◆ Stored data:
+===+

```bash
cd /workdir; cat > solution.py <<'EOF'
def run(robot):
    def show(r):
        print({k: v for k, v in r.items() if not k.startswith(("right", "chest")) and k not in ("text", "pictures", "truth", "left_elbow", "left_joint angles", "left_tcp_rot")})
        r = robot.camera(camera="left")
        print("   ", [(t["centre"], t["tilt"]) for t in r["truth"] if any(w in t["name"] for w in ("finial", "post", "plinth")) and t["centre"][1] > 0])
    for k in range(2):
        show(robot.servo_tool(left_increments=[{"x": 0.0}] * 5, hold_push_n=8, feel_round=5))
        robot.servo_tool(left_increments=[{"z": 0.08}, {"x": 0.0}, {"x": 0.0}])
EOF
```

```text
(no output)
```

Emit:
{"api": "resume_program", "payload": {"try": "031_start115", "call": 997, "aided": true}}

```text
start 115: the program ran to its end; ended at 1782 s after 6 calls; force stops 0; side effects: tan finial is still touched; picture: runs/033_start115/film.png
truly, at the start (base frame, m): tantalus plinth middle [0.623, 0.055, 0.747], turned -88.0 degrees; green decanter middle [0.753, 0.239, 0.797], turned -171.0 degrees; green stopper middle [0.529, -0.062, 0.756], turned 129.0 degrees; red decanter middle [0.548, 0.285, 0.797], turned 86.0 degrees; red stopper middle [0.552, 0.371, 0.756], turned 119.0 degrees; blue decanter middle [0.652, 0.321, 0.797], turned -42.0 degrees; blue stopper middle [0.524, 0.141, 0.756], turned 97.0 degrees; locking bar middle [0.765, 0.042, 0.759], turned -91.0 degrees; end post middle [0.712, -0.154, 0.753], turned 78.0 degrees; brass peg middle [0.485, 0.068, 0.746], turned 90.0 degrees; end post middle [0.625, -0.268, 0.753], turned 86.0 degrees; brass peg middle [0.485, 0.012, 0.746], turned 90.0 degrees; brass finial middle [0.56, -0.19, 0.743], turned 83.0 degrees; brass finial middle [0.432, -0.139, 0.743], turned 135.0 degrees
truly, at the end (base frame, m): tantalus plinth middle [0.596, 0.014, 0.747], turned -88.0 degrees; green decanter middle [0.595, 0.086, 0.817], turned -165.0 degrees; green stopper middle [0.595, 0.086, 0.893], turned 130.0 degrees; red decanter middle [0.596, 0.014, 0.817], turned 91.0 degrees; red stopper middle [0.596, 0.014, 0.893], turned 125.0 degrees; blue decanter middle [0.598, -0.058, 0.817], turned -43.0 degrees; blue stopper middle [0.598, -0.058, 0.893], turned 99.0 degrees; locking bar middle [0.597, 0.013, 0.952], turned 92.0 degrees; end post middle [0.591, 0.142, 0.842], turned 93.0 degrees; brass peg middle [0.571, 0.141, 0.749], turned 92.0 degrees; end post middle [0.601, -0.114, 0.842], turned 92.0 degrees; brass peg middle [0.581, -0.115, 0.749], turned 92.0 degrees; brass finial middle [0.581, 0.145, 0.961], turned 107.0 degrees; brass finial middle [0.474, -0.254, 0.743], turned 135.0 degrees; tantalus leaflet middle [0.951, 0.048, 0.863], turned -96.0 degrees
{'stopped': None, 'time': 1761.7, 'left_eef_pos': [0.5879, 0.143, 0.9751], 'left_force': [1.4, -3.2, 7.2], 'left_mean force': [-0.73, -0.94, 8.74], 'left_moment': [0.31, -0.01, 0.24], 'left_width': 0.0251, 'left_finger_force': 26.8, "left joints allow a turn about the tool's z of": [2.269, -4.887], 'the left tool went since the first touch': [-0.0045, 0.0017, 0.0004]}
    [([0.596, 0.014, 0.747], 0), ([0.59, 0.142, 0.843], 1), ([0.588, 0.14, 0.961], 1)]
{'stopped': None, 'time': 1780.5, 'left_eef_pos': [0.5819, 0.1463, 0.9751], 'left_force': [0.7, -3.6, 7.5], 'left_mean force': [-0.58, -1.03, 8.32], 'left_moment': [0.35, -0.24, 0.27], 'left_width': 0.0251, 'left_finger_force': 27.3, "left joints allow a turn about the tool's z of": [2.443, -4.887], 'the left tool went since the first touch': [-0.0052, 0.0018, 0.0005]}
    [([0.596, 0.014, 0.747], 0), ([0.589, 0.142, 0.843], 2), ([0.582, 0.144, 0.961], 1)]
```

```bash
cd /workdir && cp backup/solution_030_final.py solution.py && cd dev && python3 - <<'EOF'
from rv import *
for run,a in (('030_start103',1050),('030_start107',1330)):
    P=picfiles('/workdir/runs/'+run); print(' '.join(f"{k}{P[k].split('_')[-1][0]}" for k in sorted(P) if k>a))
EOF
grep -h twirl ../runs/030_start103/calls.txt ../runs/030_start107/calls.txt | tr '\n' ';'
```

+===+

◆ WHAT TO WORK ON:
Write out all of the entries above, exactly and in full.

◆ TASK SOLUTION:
```bash
cd /workdir; cat > solution.py <<'EOF'
def run(robot):
    def show(r):
        print({k: v for k, v in r.items() if not k.startswith(("right", "chest")) and k not in ("text", "pictures", "truth", "left_elbow", "left_joint angles", "left_tcp_rot")})
        r = robot.camera(camera="left")
        print("   ", [(t["centre"], t["tilt"]) for t in r["truth"] if any(w in t["name"] for w in ("finial", "post", "plinth")) and t["centre"][1] > 0])
    for k in range(2):
        show(robot.servo_tool(left_increments=[{"x": 0.0}] * 5, hold_push_n=8, feel_round=5))
        robot.servo_tool(left_increments=[{"z": 0.08}, {"x": 0.0}, {"x": 0.0}])
EOF
```

```text
(no output)
```

Emit:
{"api": "resume_program", "payload": {"try": "031_start115", "call": 997, "aided": true}}

```text
start 115: the program ran to its end; ended at 1782 s after 6 calls; force stops 0; side effects: tan finial is still touched; picture: runs/033_start115/film.png
truly, at the start (base frame, m): tantalus plinth middle [0.623, 0.055, 0.747], turned -88.0 degrees; green decanter middle [0.753, 0.239, 0.797], turned -171.0 degrees; green stopper middle [0.529, -0.062, 0.756], turned 129.0 degrees; red decanter middle [0.548, 0.285, 0.797], turned 86.0 degrees; red stopper middle [0.552, 0.371, 0.756], turned 119.0 degrees; blue decanter middle [0.652, 0.321, 0.797], turned -42.0 degrees; blue stopper middle [0.524, 0.141, 0.756], turned 97.0 degrees; locking bar middle [0.765, 0.042, 0.759], turned -91.0 degrees; end post middle [0.712, -0.154, 0.753], turned 78.0 degrees; brass peg middle [0.485, 0.068, 0.746], turned 90.0 degrees; end post middle [0.625, -0.268, 0.753], turned 86.0 degrees; brass peg middle [0.485, 0.012, 0.746], turned 90.0 degrees; brass finial middle [0.56, -0.19, 0.743], turned 83.0 degrees; brass finial middle [0.432, -0.139, 0.743], turned 135.0 degrees
truly, at the end (base frame, m): tantalus plinth middle [0.596, 0.014, 0.747], turned -88.0 degrees; green decanter middle [0.595, 0.086, 0.817], turned -165.0 degrees; green stopper middle [0.595, 0.086, 0.893], turned 130.0 degrees; red decanter middle [0.596, 0.014, 0.817], turned 91.0 degrees; red stopper middle [0.596, 0.014, 0.893], turned 125.0 degrees; blue decanter middle [0.598, -0.058, 0.817], turned -43.0 degrees; blue stopper middle [0.598, -0.058, 0.893], turned 99.0 degrees; locking bar middle [0.597, 0.013, 0.952], turned 92.0 degrees; end post middle [0.591, 0.142, 0.842], turned 93.0 degrees; brass peg middle [0.571, 0.141, 0.749], turned 92.0 degrees; end post middle [0.601, -0.114, 0.842], turned 92.0 degrees; brass peg middle [0.581, -0.115, 0.749], turned 92.0 degrees; brass finial middle [0.581, 0.145, 0.961], turned 107.0 degrees; brass finial middle [0.474, -0.254, 0.743], turned 135.0 degrees; tantalus leaflet middle [0.951, 0.048, 0.863], turned -96.0 degrees
{'stopped': None, 'time': 1761.7, 'left_eef_pos': [0.5879, 0.143, 0.9751], 'left_force': [1.4, -3.2, 7.2], 'left_mean force': [-0.73, -0.94, 8.74], 'left_moment': [0.31, -0.01, 0.24], 'left_width': 0.0251, 'left_finger_force': 26.8, "left joints allow a turn about the tool's z of": [2.269, -4.887], 'the left tool went since the first touch': [-0.0045, 0.0017, 0.0004]}
    [([0.596, 0.014, 0.747], 0), ([0.59, 0.142, 0.843], 1), ([0.588, 0.14, 0.961], 1)]
{'stopped': None, 'time': 1780.5, 'left_eef_pos': [0.5819, 0.1463, 0.9751], 'left_force': [0.7, -3.6, 7.5], 'left_mean force': [-0.58, -1.03, 8.32], 'left_moment': [0.35, -0.24, 0.27], 'left_width': 0.0251, 'left_finger_force': 27.3, "left joints allow a turn about the tool's z of": [2.443, -4.887], 'the left tool went since the first touch': [-0.0052, 0.0018, 0.0005]}
    [([0.596, 0.014, 0.747], 0), ([0.589, 0.142, 0.843], 2), ([0.582, 0.144, 0.961], 1)]
```

```bash
cd /workdir && cp backup/solution_030_final.py solution.py && cd dev && python3 - <<'EOF'
from rv import *
for run,a in (('030_start103',1050),('030_start107',1330)):
    P=picfiles('/workdir/runs/'+run); print(' '.join(f"{k}{P[k].split('_')[-1][0]}" for k in sorted(P) if k>a))
EOF
grep -h twirl ../runs/030_start103/calls.txt ../runs/030_start107/calls.txt | tr '\n' ';'
```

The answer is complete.